PALEOCLIMATE AND CHEMOSTRATIGRAPHY OF THE HENSEL FORMATION, KIMBLE COUNTY, TEXAS

The Hensel Formation is one of the few dominantly terrestrial Cretaceous units in Central Texas and provides the unique opportunity to investigate paleoclimate archives preserved in paleosols in this area prior to the Cretaceous thermal maximum. Bulk sedimentary organic carbon isotopes, carbonate isotopes (δ¹³C, δ¹⁸O, and Δ₄₇ ) of paleosol carbonates, and major element geochemistry were utilized to estimate paleotemperature, paleoprecipitation, pCO₂, and to correlate the δ¹³C values in the Hensel Formation to existing carbon isotope chemostratigraphic records. Organic C isotope values range from -28.15‰ to -19.62‰ vs. VPDB. Carbonate oxygen isotope values range from about -4.97‰ to +0.23‰ vs. VPDB and carbonate carbon isotope values range from -8.29‰ to -5.04‰ vs.
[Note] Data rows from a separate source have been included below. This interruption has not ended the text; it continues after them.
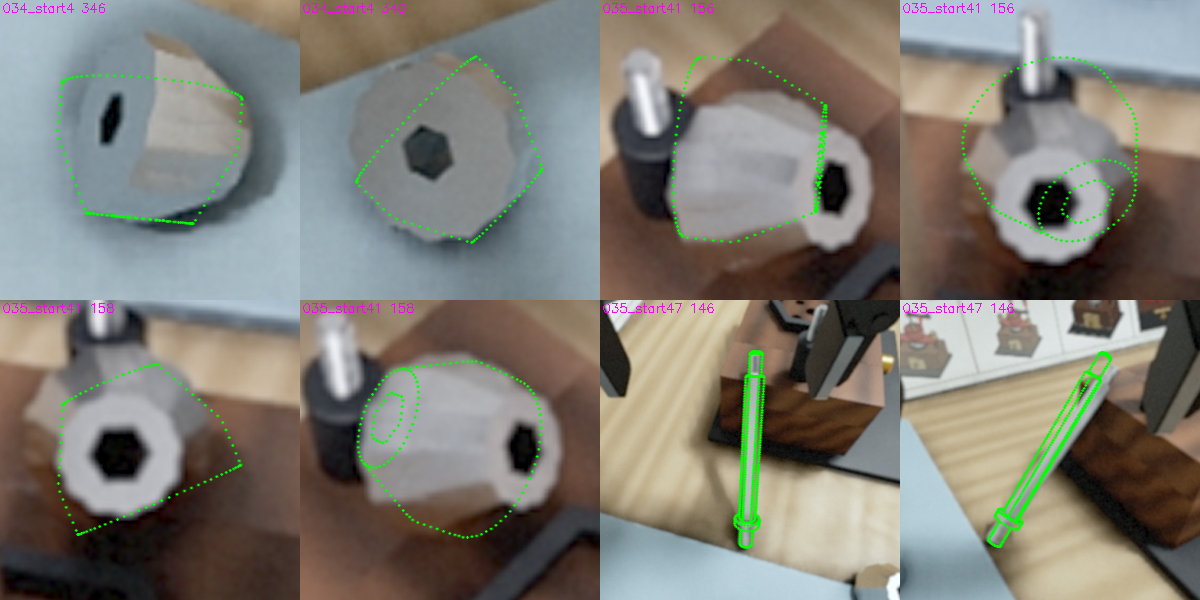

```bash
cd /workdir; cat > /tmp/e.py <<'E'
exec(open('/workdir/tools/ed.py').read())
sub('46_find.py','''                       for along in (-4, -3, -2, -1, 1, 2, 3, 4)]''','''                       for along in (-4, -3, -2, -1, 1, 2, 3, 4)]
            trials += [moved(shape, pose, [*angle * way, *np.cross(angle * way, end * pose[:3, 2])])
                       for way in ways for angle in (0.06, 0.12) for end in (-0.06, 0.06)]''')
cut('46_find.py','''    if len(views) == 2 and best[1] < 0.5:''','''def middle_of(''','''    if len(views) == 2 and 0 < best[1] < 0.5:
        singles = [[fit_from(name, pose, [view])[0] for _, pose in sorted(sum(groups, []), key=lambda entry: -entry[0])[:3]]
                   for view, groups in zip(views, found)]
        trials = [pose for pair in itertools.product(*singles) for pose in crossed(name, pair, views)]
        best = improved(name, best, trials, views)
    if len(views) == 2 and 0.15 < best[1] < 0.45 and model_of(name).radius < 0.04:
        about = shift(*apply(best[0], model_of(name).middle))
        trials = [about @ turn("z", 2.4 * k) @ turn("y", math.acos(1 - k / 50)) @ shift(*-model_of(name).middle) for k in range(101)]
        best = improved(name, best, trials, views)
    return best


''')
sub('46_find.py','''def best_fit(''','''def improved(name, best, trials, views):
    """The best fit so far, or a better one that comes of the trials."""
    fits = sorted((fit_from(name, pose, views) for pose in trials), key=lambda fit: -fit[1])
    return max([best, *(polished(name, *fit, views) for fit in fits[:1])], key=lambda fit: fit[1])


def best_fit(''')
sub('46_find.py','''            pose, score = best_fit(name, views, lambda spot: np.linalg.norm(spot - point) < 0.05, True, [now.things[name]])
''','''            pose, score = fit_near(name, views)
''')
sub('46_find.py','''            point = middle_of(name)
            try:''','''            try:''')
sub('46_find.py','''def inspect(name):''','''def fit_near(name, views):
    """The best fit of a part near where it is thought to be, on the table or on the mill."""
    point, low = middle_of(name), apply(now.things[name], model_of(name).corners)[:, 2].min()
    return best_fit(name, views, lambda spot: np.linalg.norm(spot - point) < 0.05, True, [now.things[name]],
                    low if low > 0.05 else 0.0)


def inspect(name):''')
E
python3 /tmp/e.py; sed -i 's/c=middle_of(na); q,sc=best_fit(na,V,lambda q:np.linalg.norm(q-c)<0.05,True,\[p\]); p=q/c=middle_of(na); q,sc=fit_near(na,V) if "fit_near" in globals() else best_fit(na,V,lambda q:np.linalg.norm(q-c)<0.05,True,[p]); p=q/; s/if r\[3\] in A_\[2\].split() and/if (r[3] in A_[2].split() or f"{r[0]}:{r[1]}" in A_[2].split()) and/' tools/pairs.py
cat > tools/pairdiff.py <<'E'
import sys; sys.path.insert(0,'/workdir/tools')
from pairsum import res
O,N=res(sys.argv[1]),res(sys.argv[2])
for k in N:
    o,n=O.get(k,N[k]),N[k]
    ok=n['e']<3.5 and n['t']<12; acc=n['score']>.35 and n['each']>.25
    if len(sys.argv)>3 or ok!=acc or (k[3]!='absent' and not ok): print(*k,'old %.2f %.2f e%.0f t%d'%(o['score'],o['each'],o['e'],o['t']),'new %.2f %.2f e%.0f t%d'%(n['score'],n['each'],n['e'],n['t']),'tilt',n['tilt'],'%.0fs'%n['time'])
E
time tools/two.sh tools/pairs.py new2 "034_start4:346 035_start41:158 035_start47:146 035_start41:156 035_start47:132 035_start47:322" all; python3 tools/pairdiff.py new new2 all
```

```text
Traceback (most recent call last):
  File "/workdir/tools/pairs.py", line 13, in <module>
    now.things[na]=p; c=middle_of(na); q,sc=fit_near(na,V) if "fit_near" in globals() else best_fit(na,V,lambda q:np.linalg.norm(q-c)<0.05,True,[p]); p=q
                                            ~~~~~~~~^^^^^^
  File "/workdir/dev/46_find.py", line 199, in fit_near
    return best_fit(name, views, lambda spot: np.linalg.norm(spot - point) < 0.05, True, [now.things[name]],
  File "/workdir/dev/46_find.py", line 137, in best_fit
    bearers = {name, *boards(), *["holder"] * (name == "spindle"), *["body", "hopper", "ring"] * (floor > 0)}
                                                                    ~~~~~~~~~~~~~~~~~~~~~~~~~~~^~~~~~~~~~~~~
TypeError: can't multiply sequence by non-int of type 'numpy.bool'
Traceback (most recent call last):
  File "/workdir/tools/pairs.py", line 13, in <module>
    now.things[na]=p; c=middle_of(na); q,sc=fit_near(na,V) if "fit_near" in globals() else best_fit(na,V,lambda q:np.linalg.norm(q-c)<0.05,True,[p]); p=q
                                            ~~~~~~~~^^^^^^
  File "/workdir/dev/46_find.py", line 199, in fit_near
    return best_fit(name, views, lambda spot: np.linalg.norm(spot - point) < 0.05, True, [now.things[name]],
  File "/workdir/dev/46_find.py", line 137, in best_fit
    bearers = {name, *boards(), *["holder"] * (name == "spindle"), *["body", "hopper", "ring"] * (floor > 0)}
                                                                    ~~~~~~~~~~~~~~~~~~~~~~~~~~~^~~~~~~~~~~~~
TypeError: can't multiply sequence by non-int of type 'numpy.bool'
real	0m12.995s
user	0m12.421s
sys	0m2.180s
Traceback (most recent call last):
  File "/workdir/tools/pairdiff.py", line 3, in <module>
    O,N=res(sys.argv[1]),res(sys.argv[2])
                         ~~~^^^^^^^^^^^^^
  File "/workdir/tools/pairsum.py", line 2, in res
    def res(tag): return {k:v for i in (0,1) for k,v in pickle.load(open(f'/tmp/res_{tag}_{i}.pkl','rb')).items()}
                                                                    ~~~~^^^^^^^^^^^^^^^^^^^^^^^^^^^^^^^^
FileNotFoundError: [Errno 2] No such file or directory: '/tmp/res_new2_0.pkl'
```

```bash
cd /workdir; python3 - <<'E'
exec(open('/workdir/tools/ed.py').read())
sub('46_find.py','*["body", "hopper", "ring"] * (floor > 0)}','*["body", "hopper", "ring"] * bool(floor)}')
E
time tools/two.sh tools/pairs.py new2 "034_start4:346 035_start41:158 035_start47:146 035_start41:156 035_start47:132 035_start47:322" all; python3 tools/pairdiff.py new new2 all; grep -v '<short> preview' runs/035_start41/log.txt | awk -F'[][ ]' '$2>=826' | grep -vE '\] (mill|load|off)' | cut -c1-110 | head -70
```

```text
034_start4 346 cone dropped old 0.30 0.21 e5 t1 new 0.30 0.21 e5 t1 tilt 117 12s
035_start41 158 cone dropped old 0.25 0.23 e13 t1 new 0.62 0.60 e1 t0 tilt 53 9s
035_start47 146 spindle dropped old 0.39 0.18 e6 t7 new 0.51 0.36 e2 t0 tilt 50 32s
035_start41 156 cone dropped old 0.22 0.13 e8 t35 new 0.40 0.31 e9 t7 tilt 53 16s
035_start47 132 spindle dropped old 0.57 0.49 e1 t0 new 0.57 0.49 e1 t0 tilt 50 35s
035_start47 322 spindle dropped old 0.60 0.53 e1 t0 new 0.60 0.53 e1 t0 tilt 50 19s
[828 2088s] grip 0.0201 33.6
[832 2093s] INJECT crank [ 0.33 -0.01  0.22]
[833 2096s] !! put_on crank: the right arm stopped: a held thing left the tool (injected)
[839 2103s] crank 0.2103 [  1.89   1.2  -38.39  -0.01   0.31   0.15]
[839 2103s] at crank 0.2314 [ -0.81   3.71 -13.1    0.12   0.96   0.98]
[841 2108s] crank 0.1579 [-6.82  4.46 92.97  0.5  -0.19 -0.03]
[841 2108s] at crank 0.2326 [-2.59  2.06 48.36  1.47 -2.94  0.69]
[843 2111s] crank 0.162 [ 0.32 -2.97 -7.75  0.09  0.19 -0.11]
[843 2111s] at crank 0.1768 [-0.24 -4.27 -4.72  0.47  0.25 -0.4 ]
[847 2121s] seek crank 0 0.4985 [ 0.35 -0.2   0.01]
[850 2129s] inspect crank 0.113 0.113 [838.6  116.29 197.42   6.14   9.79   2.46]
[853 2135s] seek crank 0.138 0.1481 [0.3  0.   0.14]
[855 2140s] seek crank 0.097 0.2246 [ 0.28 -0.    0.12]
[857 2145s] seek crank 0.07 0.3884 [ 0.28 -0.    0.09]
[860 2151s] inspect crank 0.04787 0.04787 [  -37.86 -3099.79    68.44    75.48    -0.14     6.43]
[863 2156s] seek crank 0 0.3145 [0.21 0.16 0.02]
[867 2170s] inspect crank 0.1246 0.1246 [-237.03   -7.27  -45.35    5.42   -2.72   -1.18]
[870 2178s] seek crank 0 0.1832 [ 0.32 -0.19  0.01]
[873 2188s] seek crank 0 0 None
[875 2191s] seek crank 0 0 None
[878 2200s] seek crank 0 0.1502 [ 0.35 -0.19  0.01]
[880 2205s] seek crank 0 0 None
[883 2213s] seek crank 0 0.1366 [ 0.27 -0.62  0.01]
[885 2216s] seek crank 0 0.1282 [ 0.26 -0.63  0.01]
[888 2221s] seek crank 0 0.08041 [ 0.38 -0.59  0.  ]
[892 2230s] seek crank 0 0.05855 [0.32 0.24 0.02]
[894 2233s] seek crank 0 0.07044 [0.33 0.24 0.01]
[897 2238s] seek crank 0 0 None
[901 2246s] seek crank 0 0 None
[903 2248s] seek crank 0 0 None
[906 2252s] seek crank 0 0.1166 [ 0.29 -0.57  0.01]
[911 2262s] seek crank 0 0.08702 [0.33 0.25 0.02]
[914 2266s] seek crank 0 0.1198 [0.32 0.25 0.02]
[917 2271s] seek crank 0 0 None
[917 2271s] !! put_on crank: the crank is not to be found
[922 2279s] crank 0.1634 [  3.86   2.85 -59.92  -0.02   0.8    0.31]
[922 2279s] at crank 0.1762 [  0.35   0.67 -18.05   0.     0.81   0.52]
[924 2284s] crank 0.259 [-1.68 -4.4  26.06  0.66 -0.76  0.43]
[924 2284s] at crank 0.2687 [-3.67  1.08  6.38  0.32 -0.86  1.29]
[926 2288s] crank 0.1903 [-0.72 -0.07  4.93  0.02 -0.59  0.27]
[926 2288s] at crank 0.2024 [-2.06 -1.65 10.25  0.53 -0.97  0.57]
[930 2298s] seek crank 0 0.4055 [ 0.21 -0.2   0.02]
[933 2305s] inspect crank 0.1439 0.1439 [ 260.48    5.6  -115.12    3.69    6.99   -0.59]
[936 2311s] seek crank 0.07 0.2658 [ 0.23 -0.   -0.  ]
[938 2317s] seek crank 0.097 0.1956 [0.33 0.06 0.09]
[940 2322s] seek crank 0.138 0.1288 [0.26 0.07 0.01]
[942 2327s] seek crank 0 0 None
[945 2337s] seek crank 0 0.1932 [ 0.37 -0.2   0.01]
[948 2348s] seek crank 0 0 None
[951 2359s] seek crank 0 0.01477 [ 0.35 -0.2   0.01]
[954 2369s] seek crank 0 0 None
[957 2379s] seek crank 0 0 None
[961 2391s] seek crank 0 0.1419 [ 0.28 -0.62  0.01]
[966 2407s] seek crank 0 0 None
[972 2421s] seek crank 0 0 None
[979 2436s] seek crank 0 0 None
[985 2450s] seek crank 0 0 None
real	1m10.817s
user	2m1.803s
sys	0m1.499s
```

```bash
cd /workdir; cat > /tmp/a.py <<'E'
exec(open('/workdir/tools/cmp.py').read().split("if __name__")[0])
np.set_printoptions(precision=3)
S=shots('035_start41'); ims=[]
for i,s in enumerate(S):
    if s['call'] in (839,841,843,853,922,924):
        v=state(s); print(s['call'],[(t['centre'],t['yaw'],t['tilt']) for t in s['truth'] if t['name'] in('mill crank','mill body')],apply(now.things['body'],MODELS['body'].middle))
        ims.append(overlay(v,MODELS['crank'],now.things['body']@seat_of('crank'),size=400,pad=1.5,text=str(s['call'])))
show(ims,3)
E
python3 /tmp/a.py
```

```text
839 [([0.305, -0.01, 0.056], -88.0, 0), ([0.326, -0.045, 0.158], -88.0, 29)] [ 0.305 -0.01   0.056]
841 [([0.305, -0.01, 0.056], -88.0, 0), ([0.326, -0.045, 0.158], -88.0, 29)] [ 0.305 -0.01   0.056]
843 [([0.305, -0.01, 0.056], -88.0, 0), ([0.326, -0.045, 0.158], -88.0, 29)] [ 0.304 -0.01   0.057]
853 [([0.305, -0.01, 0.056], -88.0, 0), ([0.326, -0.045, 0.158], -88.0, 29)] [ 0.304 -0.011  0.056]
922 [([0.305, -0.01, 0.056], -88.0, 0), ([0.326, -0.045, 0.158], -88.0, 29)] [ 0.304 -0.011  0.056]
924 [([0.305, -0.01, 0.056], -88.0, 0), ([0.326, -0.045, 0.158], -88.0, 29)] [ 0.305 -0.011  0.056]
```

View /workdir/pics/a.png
VPDB. As expected, samples are on average primarily dominated by SiO₂, with other major element oxides in decreasing abundance including CaO, Al₂O₃, and MgO. Paleotemperature estimates were determined using the clumped isotope (Δ₄₇) paleothermometer and paleoprecipitation estmates were determined using the chemical index of alteration and its relationship to mean annual precipitation. Preliminary paleotemperature and paleoprecipitation data (ranging between 35 and 42°C and ~314mm/year on average) suggests a subtropical desert biome existed in Central Texas during the Albian Stage. The temperature estimates are also consistent with and overlap temperatures from coeval temperature estimates farther north in the Cedar Mountain Formation and Newark Canyon Formation (Suarez et al. 2020, GSL spec. pub. 507; Fetrow et al., 2020, AGU, EP026-03) consistent with a shallow latitudinal temperature gradient. The soil carbonate paleobarometer indicates a range of CO₂ concentration estimates from just under pre-industrial CO₂ concentrations to as much as ~5 times pre-industrial CO₂ concentrations. Refinement of paleosol paleobarometer variables will likely provide more constrained CO₂ estimates. This will contribute to ongoing community efforts to improve Phanerozoic CO₂ records.